Arrays of pointers in C

Question

Hii ,

I have written the following code to improve it for the higher datastructures .

 #include<stdio.h> #include<stdlib.h> #include<malloc.h> int display(int *a , int *b , int *c) { a[0] = b; a[1] = c; printf("\\n%d %d",a[0],a[1]); ------- point 1 printf("\\n %d %d",*(a[0]),*(a[1])); ------- point 2 return 1; } int main() { int *a[5]; int b,c; scanf("%d %d",&b,&c); printf("%d %d",b,c); display(a,&b,&c); getchar(); } 

I get the addresses in point 1 , but i dont get the values in point 2....What have i done wrong ... If my program itself is wrong , please jus give me a sample code that can dereference an array of pointers to get the value pointed by the element of array...

Answer 1

This code shouldn't compile.

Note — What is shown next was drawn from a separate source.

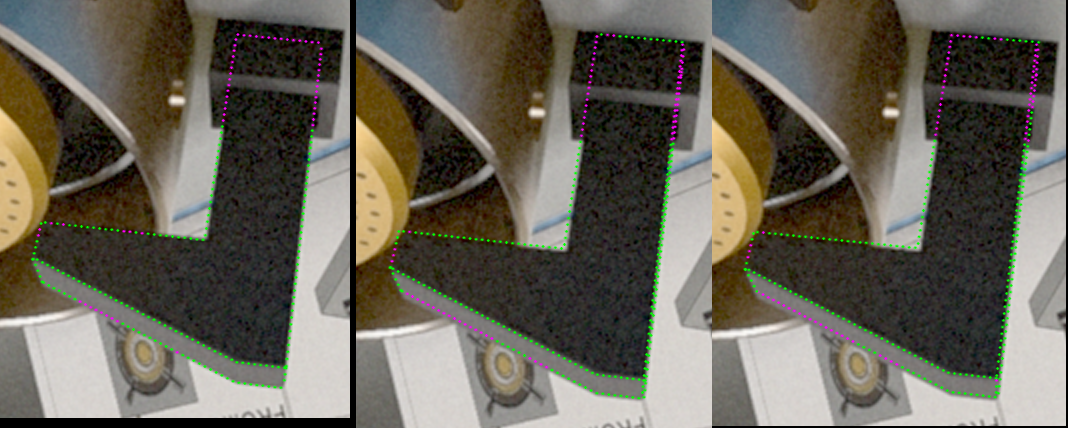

The signature for display should be int display(int **a , int *b , int *c) , because a is a pointer to int* (remember that arrays degrade to pointers). Then, you need to write printf("\\n%d %d",*a[0],*a[1]) to dereference the pointers in the array.

Answer 2

#include <stdio.h>

int display(int** a, int* b, int* c)
{
   // store the value of b and c on array a
    a[0] = b; 
    a[1] = c;

    //print the memory addresses stored in hex format
    printf("0x%x 0x%x\n", (int)a[0], (int)a[1]);

    //print the values
    printf("%d %d\n", *a[0], *a[1]);

    return 1;
}

int main()
{
    int* a[5];
    int b,c;
    scanf("%d %d",&b,&c);
    printf("%d %d\n",b,c);
    display(a,&b,&c);
    getchar();

    return 0;
}

Answer 3

The signature of display() indicates that a is a pointer. In theory, this might work in C, but gcc gave me an error. What you want to tell the compiler is that you want an array of pointers. I accomplished this with int **a in the function signature. The code below shows how I did this. Also, I cleaned it up a bit, since some of your includes aren't needed, the pointers should be printed as unsigned, display would probably be better as a void, having the "\\n" at the beginning of the line was irritating in that the last line of output ended up on my prompt line, and the getchar() serves no real purpose here.

#include<stdio.h>

void display(int **a , int *b , int *c)
{
  a[0] = b;
  a[1] = c;
  printf("%u %u\n", a[0], a[1]);
  printf("%d %d\n", *a[0], *a[1]);
} 

int main(void)
{
  int *a[5];
  int b,c;
  printf("Enter two integers: ");
  scanf("%d %d",&b,&c);
  printf("%d %d\n",b,c);
  display(a,&b,&c);
} 

Answer 4

You want store addresses (pointers) in the vector a. Define your function to accept a vector of pointers:

int display(int *a , int *b , int *c)

This has the advantage that the compiler compiles the code.

Or better: use names that help to remember what you mean.